Yanlış: Doğal Enfeksiyon Varken Aşılamaya İhtiyaç Yoktur
Doğru: Doğal enfeksiyonlar, ciddi komplikasyonlara neden olabilir ve hatta ölümcül olabilir. Aşılar ise hastalığın ağır seyrini önler ve hastalığın neden olabileceği ciddi komplikasyonları engellerken, bağışıklık sisteminizin hastalıkla karşılaştığında hızlı ve etkili bir şekilde savaşmasını sağlar.
Yanlış: Aşılar Thiomersal ve Alüminyum Gibi Zararlı Bileşikler İçerir
Doğru: Thiomersal, çok dozlu aşılarda bulaşı önlemek için kullanılan bir etil civa bileşiğidir. Vücuda ve sinir sistemimize zararlı olan ise metil civadır ve aşılarda değil, deniz ürünlerinde bulunur.
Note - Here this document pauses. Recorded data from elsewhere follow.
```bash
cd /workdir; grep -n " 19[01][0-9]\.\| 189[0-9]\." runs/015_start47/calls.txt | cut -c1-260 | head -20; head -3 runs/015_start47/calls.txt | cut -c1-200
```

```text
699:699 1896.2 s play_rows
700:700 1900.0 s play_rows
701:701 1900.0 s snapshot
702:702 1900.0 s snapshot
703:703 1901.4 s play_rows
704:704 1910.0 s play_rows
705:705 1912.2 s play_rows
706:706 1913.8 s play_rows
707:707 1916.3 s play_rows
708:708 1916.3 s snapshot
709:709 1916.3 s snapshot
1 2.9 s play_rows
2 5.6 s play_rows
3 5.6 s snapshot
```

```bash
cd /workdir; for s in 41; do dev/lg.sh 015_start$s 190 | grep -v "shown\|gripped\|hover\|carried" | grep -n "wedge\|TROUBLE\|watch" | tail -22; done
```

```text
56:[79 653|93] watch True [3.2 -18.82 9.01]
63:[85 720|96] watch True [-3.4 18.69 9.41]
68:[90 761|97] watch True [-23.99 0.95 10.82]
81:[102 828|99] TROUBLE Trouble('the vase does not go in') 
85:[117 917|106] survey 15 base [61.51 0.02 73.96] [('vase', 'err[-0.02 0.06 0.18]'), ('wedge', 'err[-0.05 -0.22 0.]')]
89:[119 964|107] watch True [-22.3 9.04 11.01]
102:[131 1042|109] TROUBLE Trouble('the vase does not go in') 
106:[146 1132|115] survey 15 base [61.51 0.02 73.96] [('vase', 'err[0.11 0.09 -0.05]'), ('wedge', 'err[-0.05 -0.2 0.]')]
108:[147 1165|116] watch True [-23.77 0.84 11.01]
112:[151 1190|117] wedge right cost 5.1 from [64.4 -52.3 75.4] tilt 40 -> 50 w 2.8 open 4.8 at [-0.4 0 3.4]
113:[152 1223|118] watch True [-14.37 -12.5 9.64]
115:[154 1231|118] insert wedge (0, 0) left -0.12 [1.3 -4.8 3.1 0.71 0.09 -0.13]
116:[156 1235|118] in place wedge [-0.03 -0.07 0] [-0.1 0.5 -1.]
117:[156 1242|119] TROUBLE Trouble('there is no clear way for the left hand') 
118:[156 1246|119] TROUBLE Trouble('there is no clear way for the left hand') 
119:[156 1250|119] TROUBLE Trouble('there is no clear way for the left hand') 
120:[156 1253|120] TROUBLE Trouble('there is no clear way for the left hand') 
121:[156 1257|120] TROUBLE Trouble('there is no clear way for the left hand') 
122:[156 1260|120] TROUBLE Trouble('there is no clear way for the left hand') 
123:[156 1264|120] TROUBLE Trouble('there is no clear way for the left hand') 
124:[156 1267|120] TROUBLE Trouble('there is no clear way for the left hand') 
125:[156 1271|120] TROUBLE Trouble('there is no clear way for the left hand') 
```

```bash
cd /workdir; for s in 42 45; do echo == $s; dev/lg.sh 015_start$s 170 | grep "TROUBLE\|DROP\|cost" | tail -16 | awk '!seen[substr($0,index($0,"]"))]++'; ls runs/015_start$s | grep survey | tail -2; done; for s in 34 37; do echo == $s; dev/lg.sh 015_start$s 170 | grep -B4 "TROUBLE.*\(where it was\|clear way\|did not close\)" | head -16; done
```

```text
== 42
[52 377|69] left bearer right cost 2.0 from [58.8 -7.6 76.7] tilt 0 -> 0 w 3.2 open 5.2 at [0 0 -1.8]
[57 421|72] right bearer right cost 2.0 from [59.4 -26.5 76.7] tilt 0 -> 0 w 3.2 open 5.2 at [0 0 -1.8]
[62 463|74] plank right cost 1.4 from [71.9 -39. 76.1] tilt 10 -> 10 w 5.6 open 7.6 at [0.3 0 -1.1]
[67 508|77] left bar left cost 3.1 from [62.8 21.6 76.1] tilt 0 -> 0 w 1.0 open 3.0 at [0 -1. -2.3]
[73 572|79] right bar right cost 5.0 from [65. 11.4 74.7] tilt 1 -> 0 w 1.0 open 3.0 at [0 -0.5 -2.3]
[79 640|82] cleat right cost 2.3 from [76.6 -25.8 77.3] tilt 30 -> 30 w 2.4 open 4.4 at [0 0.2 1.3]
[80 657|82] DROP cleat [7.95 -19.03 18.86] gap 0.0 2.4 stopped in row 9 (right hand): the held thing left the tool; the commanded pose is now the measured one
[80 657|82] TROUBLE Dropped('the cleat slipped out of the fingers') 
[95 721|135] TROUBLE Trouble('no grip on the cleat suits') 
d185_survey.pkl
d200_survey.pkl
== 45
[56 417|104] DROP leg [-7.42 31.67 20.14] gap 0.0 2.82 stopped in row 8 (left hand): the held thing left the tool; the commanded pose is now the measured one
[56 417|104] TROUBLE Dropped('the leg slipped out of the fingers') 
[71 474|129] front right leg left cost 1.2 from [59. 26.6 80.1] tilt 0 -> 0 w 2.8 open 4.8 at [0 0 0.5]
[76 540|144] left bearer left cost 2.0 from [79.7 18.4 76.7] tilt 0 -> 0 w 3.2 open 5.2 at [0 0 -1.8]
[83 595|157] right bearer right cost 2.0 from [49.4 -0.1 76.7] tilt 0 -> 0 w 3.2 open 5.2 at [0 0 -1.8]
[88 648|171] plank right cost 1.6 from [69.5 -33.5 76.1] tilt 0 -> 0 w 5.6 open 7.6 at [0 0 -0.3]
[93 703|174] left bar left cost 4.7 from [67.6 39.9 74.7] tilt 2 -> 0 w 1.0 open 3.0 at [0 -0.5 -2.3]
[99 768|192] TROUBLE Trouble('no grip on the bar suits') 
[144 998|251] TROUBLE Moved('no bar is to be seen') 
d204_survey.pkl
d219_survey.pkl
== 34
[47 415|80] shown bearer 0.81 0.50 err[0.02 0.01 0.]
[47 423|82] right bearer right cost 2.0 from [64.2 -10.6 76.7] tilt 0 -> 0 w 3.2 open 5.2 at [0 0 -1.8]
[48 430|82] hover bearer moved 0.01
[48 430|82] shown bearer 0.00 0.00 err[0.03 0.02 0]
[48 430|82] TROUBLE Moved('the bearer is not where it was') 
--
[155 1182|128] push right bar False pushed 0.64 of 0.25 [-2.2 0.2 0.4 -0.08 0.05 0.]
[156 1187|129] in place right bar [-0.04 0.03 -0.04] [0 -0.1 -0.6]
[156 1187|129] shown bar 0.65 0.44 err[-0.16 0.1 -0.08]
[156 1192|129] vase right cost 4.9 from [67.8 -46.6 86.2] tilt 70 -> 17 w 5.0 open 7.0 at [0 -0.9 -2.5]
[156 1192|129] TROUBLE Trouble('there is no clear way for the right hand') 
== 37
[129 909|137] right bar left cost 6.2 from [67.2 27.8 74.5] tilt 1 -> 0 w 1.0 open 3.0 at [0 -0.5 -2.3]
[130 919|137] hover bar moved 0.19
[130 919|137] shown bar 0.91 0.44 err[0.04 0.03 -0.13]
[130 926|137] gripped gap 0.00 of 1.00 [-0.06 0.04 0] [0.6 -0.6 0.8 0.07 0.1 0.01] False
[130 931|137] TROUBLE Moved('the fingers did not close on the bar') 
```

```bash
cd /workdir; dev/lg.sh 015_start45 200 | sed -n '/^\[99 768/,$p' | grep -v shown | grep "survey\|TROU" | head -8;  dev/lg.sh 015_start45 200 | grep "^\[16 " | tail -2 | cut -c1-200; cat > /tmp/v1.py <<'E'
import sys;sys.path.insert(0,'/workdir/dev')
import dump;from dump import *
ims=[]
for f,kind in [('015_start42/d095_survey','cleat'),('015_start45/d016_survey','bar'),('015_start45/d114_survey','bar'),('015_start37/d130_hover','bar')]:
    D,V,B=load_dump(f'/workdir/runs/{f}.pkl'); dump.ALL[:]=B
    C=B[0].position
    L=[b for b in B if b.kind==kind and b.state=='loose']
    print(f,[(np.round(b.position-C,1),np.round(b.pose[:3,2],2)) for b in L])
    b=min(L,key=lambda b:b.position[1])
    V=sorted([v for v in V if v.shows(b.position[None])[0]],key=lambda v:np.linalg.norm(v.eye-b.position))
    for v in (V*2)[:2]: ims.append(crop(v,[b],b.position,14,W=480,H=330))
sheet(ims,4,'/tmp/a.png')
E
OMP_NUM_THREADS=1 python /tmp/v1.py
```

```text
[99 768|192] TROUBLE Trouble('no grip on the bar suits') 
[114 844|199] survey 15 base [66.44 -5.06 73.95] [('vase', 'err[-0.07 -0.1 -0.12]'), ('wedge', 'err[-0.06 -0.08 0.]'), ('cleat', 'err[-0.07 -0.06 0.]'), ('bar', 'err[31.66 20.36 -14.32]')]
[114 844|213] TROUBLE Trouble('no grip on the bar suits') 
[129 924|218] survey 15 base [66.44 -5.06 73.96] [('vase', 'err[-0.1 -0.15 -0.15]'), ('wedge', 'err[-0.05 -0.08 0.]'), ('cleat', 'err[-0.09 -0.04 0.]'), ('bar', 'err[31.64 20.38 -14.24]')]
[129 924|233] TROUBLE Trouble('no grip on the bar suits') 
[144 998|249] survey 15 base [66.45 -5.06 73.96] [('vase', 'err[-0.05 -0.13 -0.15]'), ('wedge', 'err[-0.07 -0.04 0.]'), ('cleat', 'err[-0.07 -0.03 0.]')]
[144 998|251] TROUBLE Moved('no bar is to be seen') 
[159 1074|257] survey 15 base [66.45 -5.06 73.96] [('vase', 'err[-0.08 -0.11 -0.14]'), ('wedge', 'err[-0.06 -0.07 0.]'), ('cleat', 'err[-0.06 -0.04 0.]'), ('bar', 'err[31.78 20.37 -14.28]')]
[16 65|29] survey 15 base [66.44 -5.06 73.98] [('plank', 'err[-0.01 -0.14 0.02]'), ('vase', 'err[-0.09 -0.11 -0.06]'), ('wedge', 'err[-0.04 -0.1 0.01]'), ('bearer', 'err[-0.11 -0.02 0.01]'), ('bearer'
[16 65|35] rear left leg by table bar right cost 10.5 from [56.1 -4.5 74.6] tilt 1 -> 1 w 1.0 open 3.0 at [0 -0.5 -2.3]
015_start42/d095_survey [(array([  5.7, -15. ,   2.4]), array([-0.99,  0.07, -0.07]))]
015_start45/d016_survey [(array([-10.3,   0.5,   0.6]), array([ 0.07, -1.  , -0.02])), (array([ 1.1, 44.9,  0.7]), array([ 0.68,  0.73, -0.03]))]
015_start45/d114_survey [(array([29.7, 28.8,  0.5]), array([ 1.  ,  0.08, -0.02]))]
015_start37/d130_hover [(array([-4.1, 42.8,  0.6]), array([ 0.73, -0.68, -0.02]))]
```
Alüminyumun ise bir insana yaşamı boyunca uygulanan aşıların tamamının içindeki toplam miktarı 4.25 mg olup bu miktar toksik miktarın çok çok altındadır ve zararlı bir etkisi bulunmamaktadır.
Sürü Bağışıklığı İçin Aşılamanın Önemi
Aşıların bireysel koruyuculuğunun yanı sıra toplumsal koruyuculuğu da vardır, ki buna sürü bağışıklığı denir. Bağışıklığı baskılanmış kişilere (kanser hastaları, organ nakli olanlar, AIDS gibi kronik immünsüpresif hastalığı olanlar) canlı aşılar uygulanamaz ve bu hastalıklar açısından riske girerler. Ancak toplumun çoğunluğu aşılanırsa, hastalığın toplumda yayılması ve olası salgınlar önlenerek aşılanamayan azınlık topluluk da korunmuş olur.